AI Image Generation Bot Implementation in Mobile Applications
Image generation on mobile — always server-side task. Stable Diffusion on device technically possible on modern iPhone (Core ML) and flagship Android, but 30–60 second generation time and overheating make it unsuitable for production app. Work through API.
Choosing Generative Model
DALL-E 3 (OpenAI). Understands complex text descriptions well, strictly follows prompt. Fixed prices per image. High quality, especially for realistic scenes and illustrations. Limitation: cannot create portraits of real people, strict moderation.
Stable Diffusion via Replicate / Modal / Runpod. Open-source model, runs on rented GPU. Huge flexibility: LoRA adapters for stylization, ControlNet for composition control, inpainting. Cheaper than DALL-E on large volumes. Models: SDXL, Flux.1, SD 3.5.
Midjourney API. No official API — only via unofficial wrapper or Discord integration. Not recommended for production due to instability.
Ideogram / Recraft. Good at text in images (logos, posters) — DALL-E and SD traditionally struggle with this.
Asynchronous Generation: Mandatory Pattern
Generation takes 3–15 seconds depending on model and complexity. Mobile client cannot keep HTTP connection open — network timeout or app backgrounding will interrupt request.

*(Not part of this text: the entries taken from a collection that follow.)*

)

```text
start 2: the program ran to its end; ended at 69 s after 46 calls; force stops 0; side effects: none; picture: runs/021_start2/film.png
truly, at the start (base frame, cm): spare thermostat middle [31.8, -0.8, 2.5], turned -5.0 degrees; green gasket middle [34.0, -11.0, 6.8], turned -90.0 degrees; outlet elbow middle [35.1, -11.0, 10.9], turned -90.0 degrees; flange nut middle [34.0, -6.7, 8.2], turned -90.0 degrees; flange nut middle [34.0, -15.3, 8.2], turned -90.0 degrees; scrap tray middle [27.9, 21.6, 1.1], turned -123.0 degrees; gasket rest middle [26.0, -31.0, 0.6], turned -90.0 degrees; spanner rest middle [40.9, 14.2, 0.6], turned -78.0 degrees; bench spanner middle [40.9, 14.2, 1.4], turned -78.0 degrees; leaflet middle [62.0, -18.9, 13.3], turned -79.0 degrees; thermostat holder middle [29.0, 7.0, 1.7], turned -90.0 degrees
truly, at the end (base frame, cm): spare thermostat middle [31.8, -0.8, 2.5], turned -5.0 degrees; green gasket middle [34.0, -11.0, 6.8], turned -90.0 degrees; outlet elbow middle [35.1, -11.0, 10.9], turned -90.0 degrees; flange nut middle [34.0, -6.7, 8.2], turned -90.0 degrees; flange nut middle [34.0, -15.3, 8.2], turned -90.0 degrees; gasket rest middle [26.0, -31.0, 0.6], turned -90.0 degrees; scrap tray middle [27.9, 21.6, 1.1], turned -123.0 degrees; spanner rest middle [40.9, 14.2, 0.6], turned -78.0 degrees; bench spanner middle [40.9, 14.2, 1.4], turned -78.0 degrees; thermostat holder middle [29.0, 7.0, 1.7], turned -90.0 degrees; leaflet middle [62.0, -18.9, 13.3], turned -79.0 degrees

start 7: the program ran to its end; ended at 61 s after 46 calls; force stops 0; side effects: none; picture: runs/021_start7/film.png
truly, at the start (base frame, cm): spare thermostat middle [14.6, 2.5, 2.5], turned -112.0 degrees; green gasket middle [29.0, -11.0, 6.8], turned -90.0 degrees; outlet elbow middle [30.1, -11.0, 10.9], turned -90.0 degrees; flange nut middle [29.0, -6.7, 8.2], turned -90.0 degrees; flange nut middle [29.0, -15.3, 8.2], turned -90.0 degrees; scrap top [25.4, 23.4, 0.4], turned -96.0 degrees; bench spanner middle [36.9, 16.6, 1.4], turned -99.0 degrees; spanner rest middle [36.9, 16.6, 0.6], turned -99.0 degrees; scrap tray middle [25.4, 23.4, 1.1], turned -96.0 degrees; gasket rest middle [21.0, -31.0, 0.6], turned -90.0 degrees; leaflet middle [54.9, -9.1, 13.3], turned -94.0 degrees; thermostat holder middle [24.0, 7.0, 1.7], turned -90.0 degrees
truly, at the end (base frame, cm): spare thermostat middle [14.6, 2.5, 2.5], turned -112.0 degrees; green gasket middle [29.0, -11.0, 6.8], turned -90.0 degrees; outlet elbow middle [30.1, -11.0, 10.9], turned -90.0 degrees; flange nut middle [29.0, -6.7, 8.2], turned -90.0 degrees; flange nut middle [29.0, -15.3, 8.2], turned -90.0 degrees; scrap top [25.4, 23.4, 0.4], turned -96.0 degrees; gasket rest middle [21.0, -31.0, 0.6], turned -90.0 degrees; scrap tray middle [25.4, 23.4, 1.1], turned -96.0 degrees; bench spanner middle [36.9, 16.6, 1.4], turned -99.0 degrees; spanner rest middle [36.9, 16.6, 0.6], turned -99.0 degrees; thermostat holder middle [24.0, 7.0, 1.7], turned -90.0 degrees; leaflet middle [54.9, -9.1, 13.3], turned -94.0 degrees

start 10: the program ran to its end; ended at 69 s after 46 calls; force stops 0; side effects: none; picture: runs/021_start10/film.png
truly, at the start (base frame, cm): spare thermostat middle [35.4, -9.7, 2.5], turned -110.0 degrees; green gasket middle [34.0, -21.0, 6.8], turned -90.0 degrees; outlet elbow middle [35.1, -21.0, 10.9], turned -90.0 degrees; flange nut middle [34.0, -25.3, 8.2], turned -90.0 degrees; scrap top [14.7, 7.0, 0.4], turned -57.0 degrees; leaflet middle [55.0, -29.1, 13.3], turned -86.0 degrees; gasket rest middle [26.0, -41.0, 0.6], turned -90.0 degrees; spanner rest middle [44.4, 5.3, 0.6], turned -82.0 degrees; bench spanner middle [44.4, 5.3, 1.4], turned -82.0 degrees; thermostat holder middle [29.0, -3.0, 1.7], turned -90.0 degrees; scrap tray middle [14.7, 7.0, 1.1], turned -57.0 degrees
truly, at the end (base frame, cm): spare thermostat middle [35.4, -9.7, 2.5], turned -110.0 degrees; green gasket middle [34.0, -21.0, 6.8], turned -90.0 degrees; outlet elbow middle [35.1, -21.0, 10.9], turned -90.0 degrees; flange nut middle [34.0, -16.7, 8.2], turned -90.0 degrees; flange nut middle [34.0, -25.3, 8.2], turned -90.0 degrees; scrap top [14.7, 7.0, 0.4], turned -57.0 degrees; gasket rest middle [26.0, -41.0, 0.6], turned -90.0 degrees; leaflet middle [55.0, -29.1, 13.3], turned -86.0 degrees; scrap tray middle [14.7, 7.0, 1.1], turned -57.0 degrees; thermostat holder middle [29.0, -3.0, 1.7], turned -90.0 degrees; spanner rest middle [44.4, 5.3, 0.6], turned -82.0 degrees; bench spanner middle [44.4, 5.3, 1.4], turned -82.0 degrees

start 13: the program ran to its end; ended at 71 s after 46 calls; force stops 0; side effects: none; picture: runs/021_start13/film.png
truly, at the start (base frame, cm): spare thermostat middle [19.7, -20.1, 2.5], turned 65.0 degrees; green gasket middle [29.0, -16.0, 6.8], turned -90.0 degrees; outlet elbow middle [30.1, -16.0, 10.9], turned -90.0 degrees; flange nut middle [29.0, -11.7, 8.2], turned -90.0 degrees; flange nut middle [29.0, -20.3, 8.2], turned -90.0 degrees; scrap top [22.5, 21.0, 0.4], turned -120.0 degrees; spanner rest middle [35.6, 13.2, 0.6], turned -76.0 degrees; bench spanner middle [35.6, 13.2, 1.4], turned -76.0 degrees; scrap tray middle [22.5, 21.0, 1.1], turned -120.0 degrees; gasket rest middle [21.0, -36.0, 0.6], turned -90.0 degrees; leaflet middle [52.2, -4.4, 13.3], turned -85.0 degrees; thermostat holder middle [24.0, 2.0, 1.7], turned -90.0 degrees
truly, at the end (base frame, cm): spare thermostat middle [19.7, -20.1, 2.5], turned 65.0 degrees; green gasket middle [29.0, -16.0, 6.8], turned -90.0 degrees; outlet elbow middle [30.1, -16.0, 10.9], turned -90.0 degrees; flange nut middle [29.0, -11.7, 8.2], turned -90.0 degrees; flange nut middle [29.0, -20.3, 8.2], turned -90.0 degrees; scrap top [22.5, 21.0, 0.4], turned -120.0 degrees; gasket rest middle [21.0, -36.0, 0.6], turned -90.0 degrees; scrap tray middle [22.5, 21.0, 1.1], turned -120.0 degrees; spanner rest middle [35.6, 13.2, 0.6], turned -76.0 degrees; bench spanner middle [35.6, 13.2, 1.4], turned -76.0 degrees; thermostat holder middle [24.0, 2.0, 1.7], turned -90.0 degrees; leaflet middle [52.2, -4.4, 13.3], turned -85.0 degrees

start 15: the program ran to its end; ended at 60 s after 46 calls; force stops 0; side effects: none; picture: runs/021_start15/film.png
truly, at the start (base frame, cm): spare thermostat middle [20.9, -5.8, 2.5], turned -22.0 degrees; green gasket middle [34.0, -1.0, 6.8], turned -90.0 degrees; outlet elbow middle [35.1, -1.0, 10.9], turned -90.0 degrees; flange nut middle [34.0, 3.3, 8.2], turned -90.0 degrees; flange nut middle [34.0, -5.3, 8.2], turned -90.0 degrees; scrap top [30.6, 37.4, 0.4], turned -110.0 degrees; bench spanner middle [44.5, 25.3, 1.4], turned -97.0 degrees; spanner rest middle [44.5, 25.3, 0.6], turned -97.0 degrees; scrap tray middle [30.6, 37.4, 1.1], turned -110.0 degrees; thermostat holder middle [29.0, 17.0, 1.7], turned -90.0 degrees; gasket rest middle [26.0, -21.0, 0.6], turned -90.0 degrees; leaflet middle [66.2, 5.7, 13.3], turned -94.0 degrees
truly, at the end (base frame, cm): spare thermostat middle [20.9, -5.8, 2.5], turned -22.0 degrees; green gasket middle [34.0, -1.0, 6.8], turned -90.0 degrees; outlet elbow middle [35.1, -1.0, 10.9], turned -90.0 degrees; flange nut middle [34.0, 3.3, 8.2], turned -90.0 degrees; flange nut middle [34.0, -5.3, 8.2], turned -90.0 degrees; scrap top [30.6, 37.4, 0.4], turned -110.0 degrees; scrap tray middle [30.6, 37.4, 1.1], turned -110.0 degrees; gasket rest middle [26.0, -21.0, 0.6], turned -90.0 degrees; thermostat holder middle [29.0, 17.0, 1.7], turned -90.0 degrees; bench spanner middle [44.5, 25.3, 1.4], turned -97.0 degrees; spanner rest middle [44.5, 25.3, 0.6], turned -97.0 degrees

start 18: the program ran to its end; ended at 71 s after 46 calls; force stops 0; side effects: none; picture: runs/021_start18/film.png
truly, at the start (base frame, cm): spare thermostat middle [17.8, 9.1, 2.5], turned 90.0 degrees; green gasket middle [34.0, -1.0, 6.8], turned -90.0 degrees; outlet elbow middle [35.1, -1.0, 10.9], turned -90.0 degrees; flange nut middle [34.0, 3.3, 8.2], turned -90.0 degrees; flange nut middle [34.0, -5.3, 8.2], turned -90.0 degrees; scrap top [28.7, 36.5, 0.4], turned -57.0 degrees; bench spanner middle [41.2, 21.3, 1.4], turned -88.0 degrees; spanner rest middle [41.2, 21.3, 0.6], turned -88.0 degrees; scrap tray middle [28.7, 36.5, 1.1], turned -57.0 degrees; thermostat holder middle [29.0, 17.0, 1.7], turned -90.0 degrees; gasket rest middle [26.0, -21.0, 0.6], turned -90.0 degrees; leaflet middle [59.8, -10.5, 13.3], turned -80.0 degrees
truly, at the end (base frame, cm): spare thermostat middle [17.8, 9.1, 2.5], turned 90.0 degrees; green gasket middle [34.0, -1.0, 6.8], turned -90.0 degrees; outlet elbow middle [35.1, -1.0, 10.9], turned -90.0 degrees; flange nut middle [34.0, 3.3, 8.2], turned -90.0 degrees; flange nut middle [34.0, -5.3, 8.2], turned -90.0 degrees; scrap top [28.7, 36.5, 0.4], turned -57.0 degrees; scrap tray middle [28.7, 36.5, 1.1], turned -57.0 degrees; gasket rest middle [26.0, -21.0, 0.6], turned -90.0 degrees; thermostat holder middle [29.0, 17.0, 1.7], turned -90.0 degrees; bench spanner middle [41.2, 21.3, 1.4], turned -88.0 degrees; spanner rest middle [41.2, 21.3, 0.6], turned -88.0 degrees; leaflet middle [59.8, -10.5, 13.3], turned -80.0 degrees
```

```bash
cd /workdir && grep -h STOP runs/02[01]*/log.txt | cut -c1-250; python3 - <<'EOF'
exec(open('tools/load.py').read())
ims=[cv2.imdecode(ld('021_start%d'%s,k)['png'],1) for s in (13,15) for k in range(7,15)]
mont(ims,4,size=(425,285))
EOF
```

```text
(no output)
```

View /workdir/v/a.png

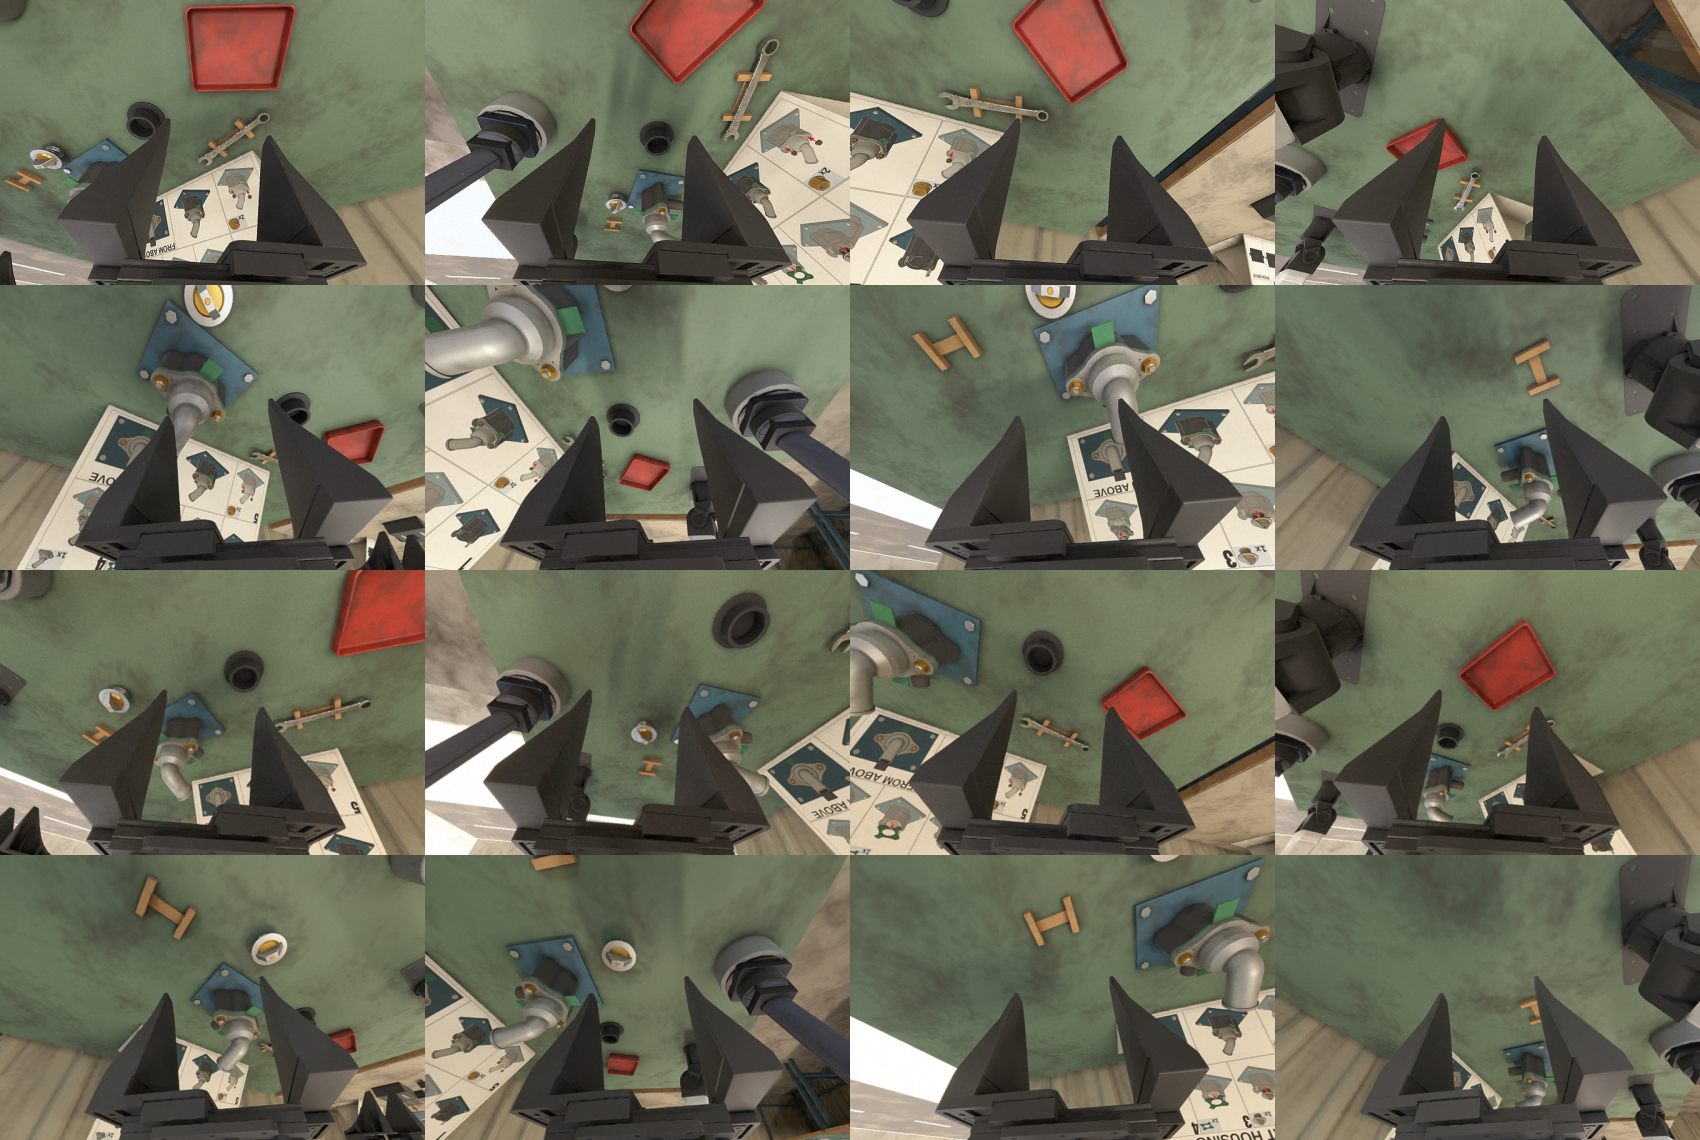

Correct pattern: polling or WebSocket.
Polling:
POST /generate → { "task_id": "abc123", "status": "queued" }
GET /tasks/abc123 → { "status": "processing", "progress": 40 }
GET /tasks/abc123 → { "status": "done", "image_url": "..." }
WebSocket / SSE: server pushes updates as ready.
On Android — WorkManager for background requests with polling, so generation continues even if user backgrounds app. On iOS — URLSession background configuration.
// iOS: background download of result
let config = URLSessionConfiguration.background(withIdentifier: "image.generation")
let session = URLSession(configuration: config, delegate: self, delegateQueue: nil)
func pollTaskStatus(taskId: String) {
var components = URLComponents(string: "\(baseURL)/tasks/\(taskId)")!
let task = session.dataTask(with: components.url!) { [weak self] data, _, _ in
guard let result = try? JSONDecoder().decode(GenerationTask.self, from: data!) else { return }
if result.status == "done" {
self?.downloadAndDisplay(url: result.imageUrl!)
} else {
DispatchQueue.main.asyncAfter(deadline: .now() + 2) {
self?.pollTaskStatus(taskId: taskId)
}
}
}
task.resume()
}
Prompt Engineering in Mobile Bot
Mobile app users write short requests: "draw a cat," "logo for coffee shop." These are poor prompts for generation. Bot should enrich them before sending to model.
Two approaches:
LLM prompt enhancement. GPT-4o mini takes user request and transforms into detailed prompt with style, lighting, mood details.
PROMPT_ENHANCER = """
You help improve prompts for image generation.
Take a brief description and expand it into detailed prompt.
Add style, lighting, mood. Answer only in English —
that is Stable Diffusion language.
Maximum 200 words.
"""
Parametric UI. User selects style (realism / anime / oil / watercolor) via buttons, then writes description. Style is added to prompt programmatically. Simpler, more predictable.
Negative Prompt and Moderation
For Stable Diffusion negative prompt reduces artifacts. Base: blurry, low quality, deformed, extra limbs, watermark. For children/family apps add content filtering to negative prompt and safety checker server-side.
Before sending user request — OpenAI Moderation API or custom filter. Rejected requests logged.
Generation UI
Generation process should be visually interesting, not just spinner:
- Animated placeholder as progressbar or shimmer effect
- Show stages: "Analyzing request → Generating → Processing"
- After ready — smooth image appearance (fade in / reveal animation)
Result: buttons "Download," "Share," "Generate Again," "Edit Prompt." Gallery of previous generations in session.
Variations and Editing
DALL-E 3 supports inpainting — replacing part of image. Stable Diffusion via img2img allows iteration on base image. For mobile UI this means area selection tool (mask) over image — like eraser.
Implementation Process
Choose generative API for task and app style.
Backend: task queue, asynchronous generation, result storage.
Prompt enrichment via LLM.
Mobile UI with progress animation and gallery.
Test with real user requests, tune moderation.
Timeline Estimates
Basic bot with DALL-E 3 / Replicate API — 1 week. With style variation, img2img, prompt engineering and gallery — 3–4 weeks.